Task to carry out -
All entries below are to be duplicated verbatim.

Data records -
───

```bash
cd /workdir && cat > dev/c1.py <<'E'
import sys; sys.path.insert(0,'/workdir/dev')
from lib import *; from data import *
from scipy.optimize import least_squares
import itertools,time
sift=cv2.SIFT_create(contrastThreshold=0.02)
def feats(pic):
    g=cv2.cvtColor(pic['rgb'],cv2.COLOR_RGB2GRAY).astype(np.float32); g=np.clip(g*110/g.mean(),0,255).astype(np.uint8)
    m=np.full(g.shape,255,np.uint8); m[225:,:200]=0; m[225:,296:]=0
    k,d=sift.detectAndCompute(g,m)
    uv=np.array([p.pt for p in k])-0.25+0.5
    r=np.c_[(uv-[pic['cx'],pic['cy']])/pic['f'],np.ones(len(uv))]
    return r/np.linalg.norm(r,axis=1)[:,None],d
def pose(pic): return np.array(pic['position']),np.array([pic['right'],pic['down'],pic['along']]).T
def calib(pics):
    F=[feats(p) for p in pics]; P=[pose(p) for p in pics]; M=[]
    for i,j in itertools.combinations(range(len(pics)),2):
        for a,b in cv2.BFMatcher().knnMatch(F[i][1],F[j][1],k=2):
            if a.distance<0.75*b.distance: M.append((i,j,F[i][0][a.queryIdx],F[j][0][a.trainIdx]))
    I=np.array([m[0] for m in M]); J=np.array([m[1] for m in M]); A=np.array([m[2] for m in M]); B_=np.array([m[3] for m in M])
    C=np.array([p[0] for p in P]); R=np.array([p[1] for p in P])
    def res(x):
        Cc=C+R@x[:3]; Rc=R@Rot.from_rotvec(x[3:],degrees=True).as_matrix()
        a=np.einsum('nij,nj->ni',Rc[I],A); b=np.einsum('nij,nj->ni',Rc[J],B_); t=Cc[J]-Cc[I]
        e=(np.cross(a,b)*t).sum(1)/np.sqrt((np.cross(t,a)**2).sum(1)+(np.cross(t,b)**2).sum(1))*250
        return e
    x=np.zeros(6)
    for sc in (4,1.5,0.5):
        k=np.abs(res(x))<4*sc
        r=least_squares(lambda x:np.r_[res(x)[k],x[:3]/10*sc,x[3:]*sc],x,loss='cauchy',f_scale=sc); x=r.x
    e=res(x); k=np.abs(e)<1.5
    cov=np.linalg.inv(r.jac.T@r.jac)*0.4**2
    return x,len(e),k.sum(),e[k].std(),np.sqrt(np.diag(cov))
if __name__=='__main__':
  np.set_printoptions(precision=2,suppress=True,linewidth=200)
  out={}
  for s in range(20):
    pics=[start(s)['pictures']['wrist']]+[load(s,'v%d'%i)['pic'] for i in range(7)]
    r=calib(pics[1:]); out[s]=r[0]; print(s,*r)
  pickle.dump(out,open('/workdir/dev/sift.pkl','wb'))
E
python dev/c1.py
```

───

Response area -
```bash
cd /workdir && cat > dev/c1.py <<'E'
import sys; sys.path.insert(0,'/workdir/dev')
from lib import *; from data import *
from scipy.optimize import least_squares
import itertools,time
sift=cv2.SIFT_create(contrastThreshold=0.02)
def feats(pic):
    g=cv2.cvtColor(pic['rgb'],cv2.COLOR_RGB2GRAY).astype(np.float32); g=np.clip(g*110/g.mean(),0,255).astype(np.uint8)
    m=np.full(g.shape,255,np.uint8); m[225:,:200]=0; m[225:,296:]=0
    k,d=sift.detectAndCompute(g,m)
    uv=np.array([p.pt for p in k])-0.25+0.5
    r=np.c_[(uv-[pic['cx'],pic['cy']])/pic['f'],np.ones(len(uv))]
    return r/np.linalg.norm(r,axis=1)[:,None],d
def pose(pic): return np.array(pic['position']),np.array([pic['right'],pic['down'],pic['along']]).T
def calib(pics):
    F=[feats(p) for p in pics]; P=[pose(p) for p in pics]; M=[]
    for i,j in itertools.combinations(range(len(pics)),2):
        for a,b in cv2.BFMatcher().knnMatch(F[i][1],F[j][1],k=2):
            if a.distance<0.75*b.distance: M.append((i,j,F[i][0][a.queryIdx],F[j][0][a.trainIdx]))
    I=np.array([m[0] for m in M]); J=np.array([m[1] for m in M]); A=np.array([m[2] for m in M]); B_=np.array([m[3] for m in M])
    C=np.array([p[0] for p in P]); R=np.array([p[1] for p in P])
    def res(x):
        Cc=C+R@x[:3]; Rc=R@Rot.from_rotvec(x[3:],degrees=True).as_matrix()
        a=np.einsum('nij,nj->ni',Rc[I],A); b=np.einsum('nij,nj->ni',Rc[J],B_); t=Cc[J]-Cc[I]
        e=(np.cross(a,b)*t).sum(1)/np.sqrt((np.cross(t,a)**2).sum(1)+(np.cross(t,b)**2).sum(1))*250
        return e
    x=np.zeros(6)
    for sc in (4,1.5,0.5):
        k=np.abs(res(x))<4*sc
        r=least_squares(lambda x:np.r_[res(x)[k],x[:3]/10*sc,x[3:]*sc],x,loss='cauchy',f_scale=sc); x=r.x
    e=res(x); k=np.abs(e)<1.5
    cov=np.linalg.inv(r.jac.T@r.jac)*0.4**2
    return x,len(e),k.sum(),e[k].std(),np.sqrt(np.diag(cov))
if __name__=='__main__':
  np.set_printoptions(precision=2,suppress=True,linewidth=200)
  out={}
  for s in range(20):
    pics=[start(s)['pictures']['wrist']]+[load(s,'v%d'%i)['pic'] for i in range(7)]
    r=calib(pics[1:]); out[s]=r[0]; print(s,*r)
  pickle.dump(out,open('/workdir/dev/sift.pkl','wb'))
E
python dev/c1.py
```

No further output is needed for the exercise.